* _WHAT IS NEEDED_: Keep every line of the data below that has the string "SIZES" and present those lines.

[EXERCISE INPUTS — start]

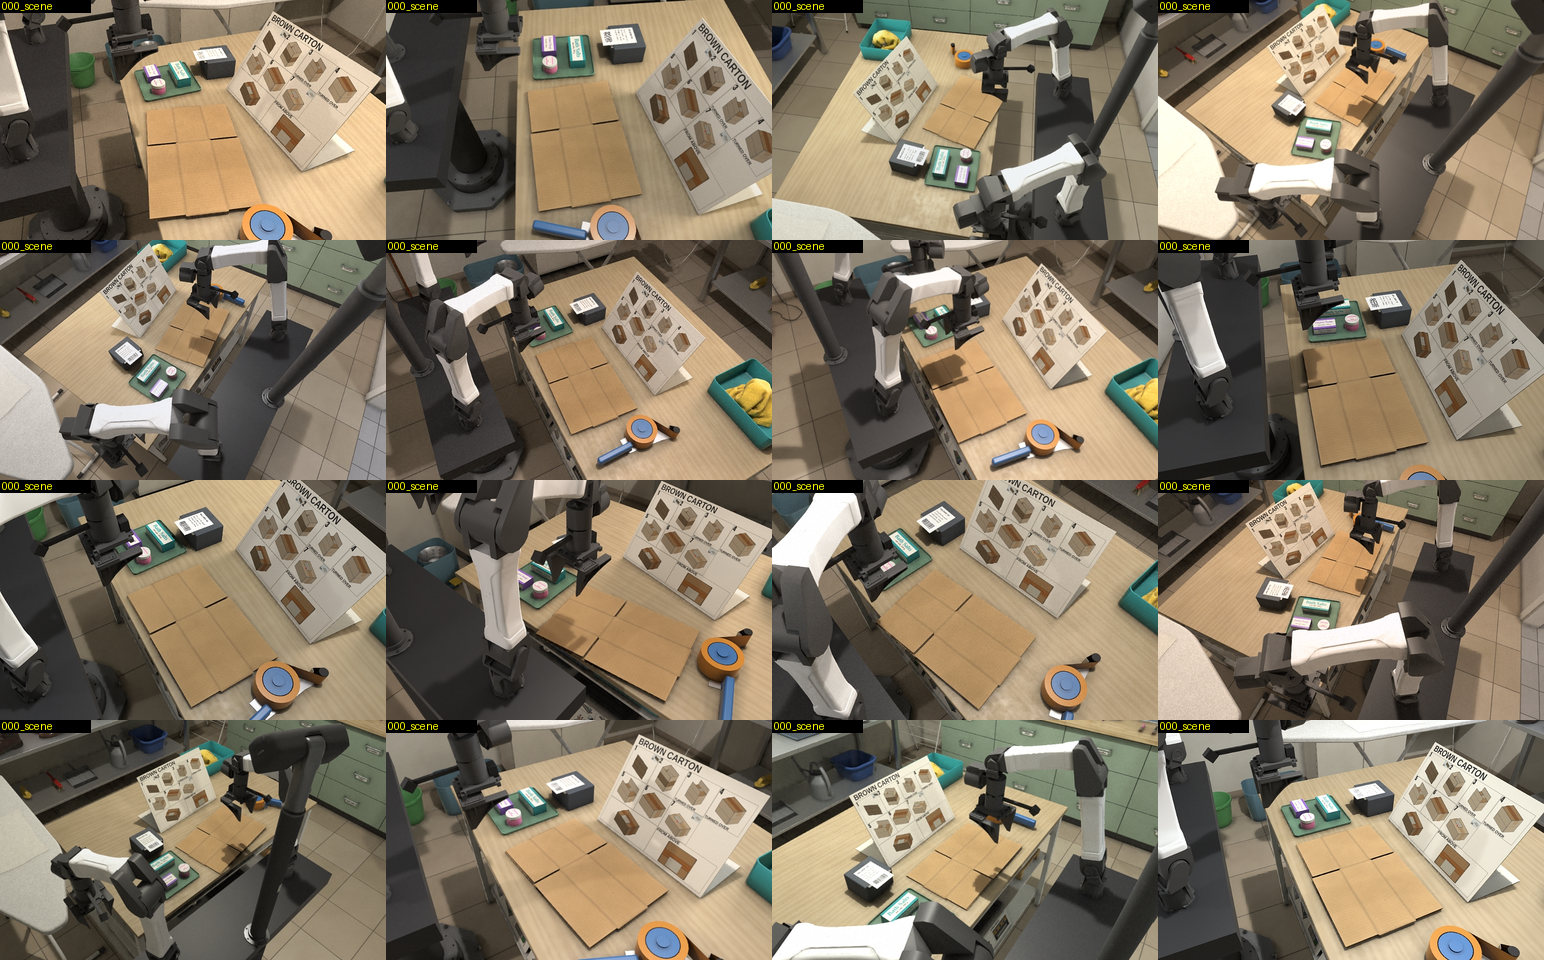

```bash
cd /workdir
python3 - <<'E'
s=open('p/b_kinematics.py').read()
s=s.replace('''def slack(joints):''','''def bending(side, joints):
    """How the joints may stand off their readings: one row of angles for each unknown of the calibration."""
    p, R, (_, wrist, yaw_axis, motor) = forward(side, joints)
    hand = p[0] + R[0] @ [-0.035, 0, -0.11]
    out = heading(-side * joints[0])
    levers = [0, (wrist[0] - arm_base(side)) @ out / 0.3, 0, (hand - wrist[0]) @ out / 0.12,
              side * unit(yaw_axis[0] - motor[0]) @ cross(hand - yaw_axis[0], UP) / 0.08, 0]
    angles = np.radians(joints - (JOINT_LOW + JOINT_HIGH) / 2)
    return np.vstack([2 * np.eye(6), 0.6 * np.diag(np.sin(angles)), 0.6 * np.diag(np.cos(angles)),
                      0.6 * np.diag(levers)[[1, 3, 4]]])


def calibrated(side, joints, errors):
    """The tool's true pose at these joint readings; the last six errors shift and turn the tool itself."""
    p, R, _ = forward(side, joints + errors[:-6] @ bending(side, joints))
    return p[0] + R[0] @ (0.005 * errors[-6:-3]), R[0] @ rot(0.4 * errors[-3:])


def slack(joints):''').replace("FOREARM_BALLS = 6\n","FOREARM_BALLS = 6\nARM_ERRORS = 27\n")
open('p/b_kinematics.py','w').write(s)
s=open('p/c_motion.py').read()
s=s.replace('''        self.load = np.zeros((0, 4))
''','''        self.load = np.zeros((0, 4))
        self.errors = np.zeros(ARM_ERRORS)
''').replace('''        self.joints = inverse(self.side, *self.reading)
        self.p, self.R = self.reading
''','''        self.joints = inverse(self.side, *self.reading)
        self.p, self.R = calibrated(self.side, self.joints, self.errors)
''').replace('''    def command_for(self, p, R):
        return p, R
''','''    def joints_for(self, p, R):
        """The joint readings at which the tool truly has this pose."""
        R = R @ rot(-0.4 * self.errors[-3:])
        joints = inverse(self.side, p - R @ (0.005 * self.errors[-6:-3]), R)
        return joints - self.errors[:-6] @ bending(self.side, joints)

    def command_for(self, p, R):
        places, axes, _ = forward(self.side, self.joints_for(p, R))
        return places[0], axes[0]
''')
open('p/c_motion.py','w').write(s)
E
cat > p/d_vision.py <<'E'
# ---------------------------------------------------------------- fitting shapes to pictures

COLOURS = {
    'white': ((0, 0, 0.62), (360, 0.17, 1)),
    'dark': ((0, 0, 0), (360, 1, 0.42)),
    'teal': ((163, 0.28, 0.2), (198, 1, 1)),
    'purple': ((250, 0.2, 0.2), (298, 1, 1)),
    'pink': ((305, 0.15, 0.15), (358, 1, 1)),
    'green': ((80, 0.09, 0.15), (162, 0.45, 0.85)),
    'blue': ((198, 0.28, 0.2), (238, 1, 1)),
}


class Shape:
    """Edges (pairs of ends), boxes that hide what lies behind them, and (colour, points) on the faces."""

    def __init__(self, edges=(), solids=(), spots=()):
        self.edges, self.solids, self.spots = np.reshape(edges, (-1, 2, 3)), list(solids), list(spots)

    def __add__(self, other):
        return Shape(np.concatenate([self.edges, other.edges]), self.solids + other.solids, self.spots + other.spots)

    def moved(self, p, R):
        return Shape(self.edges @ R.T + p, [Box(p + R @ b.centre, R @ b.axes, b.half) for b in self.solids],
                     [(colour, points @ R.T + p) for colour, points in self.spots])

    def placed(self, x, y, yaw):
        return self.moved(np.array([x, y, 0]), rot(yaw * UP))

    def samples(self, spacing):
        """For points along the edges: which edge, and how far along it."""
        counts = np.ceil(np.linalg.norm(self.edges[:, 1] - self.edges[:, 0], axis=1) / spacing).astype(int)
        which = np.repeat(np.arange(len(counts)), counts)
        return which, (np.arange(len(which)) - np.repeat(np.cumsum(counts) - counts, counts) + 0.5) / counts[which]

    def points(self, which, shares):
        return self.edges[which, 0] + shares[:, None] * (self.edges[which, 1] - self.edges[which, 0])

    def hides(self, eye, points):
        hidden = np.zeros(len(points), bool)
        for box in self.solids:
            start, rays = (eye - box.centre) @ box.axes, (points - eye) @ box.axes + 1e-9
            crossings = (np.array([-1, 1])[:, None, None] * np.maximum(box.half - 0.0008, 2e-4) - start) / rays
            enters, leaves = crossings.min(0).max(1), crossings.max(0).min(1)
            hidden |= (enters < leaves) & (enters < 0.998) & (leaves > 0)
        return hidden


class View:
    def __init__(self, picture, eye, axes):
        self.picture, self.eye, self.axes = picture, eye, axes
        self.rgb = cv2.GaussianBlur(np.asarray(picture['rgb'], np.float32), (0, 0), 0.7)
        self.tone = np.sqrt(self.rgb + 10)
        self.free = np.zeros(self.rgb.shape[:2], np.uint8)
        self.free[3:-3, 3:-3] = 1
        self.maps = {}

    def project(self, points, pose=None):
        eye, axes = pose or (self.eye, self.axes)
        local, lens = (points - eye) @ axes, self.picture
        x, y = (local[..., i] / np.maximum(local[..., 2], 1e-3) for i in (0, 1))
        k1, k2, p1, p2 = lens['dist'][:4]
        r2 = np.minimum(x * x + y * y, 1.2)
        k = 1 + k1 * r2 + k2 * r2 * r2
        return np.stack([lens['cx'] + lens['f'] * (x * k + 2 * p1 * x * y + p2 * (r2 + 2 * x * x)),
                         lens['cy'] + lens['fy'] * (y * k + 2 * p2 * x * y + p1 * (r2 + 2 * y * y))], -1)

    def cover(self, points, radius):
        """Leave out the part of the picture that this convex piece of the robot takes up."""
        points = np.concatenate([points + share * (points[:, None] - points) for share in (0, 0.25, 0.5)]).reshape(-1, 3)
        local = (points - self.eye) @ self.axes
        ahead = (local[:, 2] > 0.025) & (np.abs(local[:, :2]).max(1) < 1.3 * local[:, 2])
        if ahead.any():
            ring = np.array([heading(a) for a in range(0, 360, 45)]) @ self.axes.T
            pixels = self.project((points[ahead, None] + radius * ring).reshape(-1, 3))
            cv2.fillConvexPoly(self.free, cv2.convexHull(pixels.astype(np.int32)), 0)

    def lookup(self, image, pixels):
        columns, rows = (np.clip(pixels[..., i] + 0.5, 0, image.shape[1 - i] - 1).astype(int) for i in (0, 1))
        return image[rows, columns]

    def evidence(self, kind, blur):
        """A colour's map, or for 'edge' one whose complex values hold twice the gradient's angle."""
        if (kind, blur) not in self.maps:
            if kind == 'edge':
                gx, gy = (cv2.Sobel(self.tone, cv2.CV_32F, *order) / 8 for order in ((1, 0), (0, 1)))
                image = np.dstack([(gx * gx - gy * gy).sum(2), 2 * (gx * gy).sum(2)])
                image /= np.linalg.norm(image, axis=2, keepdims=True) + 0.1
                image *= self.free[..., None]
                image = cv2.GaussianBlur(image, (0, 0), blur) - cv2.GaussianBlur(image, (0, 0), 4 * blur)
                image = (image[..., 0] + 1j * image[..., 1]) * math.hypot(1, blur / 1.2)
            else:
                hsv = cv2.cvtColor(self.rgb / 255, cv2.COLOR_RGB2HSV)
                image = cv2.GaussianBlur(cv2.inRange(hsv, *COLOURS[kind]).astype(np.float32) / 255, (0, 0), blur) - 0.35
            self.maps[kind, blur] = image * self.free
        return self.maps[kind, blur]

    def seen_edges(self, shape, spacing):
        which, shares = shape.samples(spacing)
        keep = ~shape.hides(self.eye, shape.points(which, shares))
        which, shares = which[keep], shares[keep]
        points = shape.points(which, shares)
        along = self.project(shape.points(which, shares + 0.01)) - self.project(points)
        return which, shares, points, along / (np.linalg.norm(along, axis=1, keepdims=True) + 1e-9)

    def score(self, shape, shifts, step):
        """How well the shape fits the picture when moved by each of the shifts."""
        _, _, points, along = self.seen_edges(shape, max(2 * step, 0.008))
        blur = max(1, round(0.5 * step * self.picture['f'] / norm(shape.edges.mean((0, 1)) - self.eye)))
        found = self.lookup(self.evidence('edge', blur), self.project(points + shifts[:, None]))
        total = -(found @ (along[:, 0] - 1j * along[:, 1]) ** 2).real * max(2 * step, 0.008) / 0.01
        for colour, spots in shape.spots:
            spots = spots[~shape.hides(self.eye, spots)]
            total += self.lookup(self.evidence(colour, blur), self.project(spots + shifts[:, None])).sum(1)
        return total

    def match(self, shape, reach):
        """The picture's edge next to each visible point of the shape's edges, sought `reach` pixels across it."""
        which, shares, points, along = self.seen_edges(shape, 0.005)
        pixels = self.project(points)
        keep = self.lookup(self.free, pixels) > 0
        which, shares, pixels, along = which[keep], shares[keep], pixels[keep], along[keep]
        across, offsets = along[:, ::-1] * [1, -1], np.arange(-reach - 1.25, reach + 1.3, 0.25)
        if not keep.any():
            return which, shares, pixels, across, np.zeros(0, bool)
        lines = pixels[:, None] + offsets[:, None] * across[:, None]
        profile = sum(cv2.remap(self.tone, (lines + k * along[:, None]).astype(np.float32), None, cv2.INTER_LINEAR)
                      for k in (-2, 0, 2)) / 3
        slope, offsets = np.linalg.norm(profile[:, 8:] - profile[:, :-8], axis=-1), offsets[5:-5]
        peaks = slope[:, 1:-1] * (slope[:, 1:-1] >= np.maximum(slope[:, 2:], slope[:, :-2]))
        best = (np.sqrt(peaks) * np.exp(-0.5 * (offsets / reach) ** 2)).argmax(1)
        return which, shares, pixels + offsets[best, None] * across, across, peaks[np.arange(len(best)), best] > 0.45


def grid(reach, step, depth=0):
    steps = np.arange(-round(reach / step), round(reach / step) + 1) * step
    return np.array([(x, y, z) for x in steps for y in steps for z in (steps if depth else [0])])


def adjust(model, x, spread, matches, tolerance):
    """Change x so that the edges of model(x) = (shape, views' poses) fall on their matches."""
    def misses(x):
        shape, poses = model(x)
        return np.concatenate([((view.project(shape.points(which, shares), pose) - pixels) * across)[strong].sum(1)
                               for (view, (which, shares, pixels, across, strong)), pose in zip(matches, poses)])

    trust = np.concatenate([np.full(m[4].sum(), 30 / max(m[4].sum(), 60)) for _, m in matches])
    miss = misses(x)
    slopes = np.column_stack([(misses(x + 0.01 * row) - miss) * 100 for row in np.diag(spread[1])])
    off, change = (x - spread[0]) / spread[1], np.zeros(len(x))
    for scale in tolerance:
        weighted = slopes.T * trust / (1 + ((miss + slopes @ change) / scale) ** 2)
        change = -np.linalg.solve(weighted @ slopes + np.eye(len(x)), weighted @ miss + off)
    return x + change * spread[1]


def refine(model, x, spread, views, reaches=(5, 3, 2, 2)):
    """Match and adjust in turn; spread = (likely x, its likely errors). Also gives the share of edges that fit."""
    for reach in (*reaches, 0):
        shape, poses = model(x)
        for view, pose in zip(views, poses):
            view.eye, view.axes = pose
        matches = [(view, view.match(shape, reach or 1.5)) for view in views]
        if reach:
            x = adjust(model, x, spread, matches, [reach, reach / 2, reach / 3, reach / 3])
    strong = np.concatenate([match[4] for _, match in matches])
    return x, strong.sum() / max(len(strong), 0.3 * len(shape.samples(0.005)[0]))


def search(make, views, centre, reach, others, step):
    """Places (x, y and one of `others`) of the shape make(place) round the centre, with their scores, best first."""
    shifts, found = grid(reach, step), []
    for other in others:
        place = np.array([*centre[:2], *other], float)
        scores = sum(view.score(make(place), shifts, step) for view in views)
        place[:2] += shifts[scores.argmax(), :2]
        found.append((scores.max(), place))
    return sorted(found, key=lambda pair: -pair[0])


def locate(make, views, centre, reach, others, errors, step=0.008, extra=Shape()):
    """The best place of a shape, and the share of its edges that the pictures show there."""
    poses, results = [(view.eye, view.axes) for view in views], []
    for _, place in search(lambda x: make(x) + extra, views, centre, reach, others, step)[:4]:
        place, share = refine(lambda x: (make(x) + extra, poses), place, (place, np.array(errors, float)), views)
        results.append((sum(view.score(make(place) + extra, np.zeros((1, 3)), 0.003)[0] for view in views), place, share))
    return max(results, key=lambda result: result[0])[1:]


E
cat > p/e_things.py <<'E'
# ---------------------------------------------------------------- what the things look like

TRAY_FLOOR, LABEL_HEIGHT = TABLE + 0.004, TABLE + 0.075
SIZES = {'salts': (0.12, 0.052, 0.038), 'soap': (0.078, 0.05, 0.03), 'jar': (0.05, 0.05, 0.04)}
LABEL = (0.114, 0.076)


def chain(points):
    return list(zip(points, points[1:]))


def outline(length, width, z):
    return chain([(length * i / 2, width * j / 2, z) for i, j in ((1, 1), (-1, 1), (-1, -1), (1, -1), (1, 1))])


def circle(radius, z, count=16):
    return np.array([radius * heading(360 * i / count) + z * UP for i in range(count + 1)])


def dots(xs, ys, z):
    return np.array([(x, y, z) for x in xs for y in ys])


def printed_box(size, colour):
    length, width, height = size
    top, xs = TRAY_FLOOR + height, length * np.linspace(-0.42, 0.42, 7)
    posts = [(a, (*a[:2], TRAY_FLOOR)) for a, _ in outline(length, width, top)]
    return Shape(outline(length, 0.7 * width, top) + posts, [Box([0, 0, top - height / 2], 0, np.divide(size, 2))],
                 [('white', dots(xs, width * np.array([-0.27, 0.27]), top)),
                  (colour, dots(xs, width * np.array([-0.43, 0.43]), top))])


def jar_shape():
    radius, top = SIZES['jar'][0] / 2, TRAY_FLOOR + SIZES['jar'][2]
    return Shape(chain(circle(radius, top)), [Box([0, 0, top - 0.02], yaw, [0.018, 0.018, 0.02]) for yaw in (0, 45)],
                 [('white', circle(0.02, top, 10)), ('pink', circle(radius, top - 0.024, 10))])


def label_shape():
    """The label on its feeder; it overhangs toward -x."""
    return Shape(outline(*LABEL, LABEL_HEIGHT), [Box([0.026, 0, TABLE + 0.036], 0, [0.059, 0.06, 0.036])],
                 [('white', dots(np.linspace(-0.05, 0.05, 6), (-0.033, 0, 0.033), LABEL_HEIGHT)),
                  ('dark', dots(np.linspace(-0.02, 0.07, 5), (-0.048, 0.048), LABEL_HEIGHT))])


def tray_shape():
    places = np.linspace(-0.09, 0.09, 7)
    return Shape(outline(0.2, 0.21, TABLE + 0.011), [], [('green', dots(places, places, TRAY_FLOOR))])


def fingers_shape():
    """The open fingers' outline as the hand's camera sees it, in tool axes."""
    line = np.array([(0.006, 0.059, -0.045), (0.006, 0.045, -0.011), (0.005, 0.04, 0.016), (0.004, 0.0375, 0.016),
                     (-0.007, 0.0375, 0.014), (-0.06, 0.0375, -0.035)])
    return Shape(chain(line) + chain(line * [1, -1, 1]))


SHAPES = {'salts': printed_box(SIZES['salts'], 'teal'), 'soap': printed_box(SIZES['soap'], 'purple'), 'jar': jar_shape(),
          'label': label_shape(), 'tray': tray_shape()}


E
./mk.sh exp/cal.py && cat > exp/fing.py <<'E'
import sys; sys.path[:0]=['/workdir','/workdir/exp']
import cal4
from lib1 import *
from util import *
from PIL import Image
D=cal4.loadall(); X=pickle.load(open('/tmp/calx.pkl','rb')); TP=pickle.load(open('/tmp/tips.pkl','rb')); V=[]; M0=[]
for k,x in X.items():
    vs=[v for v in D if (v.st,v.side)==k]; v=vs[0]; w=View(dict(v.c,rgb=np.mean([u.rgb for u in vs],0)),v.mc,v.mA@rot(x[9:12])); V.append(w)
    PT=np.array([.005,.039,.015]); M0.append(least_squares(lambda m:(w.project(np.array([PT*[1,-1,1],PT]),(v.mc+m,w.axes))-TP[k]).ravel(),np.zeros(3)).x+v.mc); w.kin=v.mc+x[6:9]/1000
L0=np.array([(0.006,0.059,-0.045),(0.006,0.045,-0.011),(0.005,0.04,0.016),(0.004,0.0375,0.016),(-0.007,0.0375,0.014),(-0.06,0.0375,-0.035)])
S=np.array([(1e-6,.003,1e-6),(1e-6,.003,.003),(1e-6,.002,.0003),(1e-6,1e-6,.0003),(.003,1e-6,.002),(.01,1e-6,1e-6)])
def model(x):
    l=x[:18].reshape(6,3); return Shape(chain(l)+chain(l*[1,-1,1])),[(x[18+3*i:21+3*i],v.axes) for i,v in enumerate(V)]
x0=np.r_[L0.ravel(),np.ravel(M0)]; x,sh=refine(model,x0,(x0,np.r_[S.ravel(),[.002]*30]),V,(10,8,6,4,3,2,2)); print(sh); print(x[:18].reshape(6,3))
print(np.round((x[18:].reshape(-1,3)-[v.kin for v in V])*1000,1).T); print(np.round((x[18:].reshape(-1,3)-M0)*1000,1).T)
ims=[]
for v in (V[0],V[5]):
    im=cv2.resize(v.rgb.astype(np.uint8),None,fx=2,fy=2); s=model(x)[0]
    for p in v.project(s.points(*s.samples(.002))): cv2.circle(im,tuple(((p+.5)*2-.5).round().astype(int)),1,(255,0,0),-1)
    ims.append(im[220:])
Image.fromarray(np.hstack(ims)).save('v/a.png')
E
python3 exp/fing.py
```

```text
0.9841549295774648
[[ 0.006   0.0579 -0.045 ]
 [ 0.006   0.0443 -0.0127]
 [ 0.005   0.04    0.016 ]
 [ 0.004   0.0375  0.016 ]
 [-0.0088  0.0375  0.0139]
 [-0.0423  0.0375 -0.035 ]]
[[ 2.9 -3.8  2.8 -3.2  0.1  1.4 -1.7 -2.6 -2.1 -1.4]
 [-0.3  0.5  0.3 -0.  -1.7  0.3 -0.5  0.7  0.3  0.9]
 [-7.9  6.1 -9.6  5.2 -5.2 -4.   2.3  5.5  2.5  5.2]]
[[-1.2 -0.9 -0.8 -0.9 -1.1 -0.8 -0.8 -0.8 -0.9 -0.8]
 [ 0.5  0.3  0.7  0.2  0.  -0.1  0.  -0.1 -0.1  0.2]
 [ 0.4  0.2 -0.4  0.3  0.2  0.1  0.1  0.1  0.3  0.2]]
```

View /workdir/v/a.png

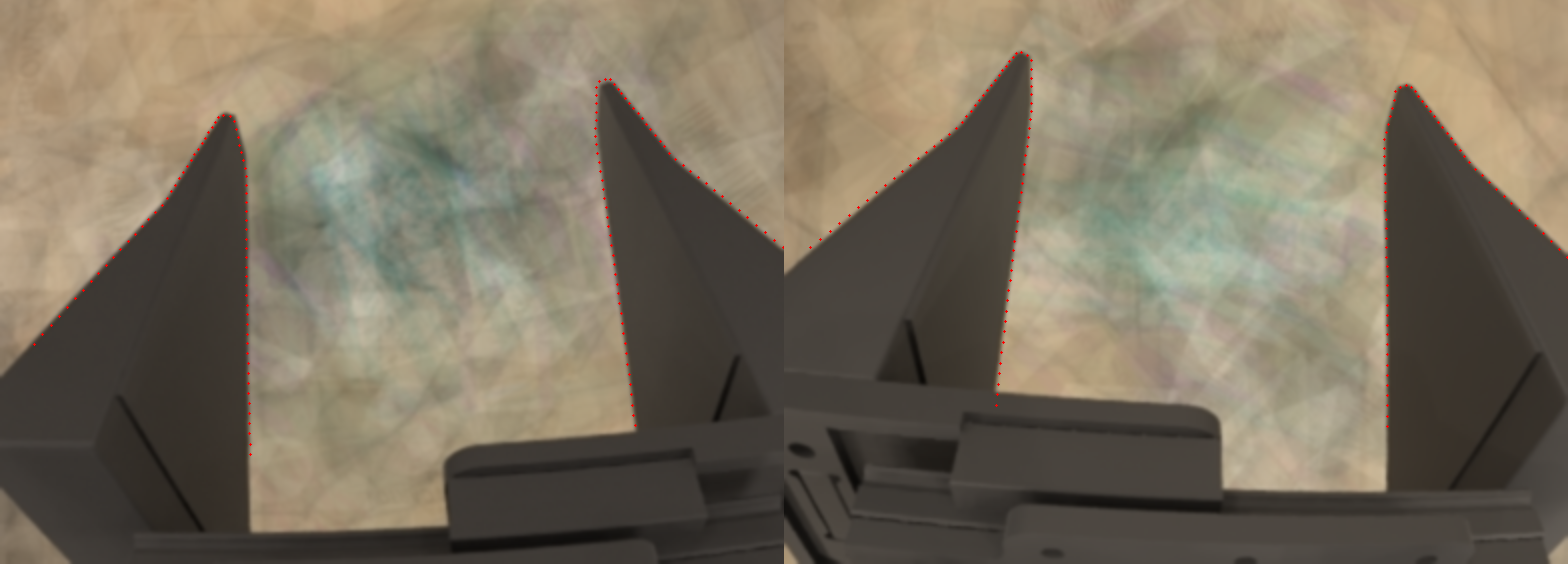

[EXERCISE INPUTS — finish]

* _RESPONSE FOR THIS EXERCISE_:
SIZES = {'salts': (0.12, 0.052, 0.038), 'soap': (0.078, 0.05, 0.03), 'jar': (0.05, 0.05, 0.04)}
    radius, top = SIZES['jar'][0] / 2, TRAY_FLOOR + SIZES['jar'][2]
SHAPES = {'salts': printed_box(SIZES['salts'], 'teal'), 'soap': printed_box(SIZES['soap'], 'purple'), 'jar': jar_shape(),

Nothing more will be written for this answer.